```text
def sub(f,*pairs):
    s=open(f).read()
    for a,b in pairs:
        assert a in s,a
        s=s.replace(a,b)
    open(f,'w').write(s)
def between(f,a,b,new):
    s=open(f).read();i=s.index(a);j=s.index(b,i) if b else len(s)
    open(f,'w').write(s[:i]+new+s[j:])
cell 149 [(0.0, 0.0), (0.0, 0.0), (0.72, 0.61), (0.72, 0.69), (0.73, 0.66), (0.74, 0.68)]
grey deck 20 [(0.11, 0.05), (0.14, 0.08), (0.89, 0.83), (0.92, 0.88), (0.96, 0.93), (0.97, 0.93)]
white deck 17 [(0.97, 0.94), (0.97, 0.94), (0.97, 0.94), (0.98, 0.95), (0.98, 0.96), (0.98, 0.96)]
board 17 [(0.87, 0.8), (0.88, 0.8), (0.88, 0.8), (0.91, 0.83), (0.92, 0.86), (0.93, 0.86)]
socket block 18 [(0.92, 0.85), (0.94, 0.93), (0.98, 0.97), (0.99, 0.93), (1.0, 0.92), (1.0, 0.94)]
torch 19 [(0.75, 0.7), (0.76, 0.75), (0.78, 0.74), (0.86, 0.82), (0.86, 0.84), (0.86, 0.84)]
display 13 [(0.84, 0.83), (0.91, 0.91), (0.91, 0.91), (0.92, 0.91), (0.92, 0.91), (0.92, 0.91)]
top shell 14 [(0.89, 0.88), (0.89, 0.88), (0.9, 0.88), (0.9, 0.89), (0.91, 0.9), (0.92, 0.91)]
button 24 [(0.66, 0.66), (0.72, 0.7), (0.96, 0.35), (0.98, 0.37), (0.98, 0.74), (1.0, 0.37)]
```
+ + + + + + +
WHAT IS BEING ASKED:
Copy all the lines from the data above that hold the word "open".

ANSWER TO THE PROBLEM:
    s=open(f).read()
    open(f,'w').write(s)
    s=open(f).read();i=s.index(a);j=s.index(b,i) if b else len(s)
    open(f,'w').write(s[:i]+new+s[j:])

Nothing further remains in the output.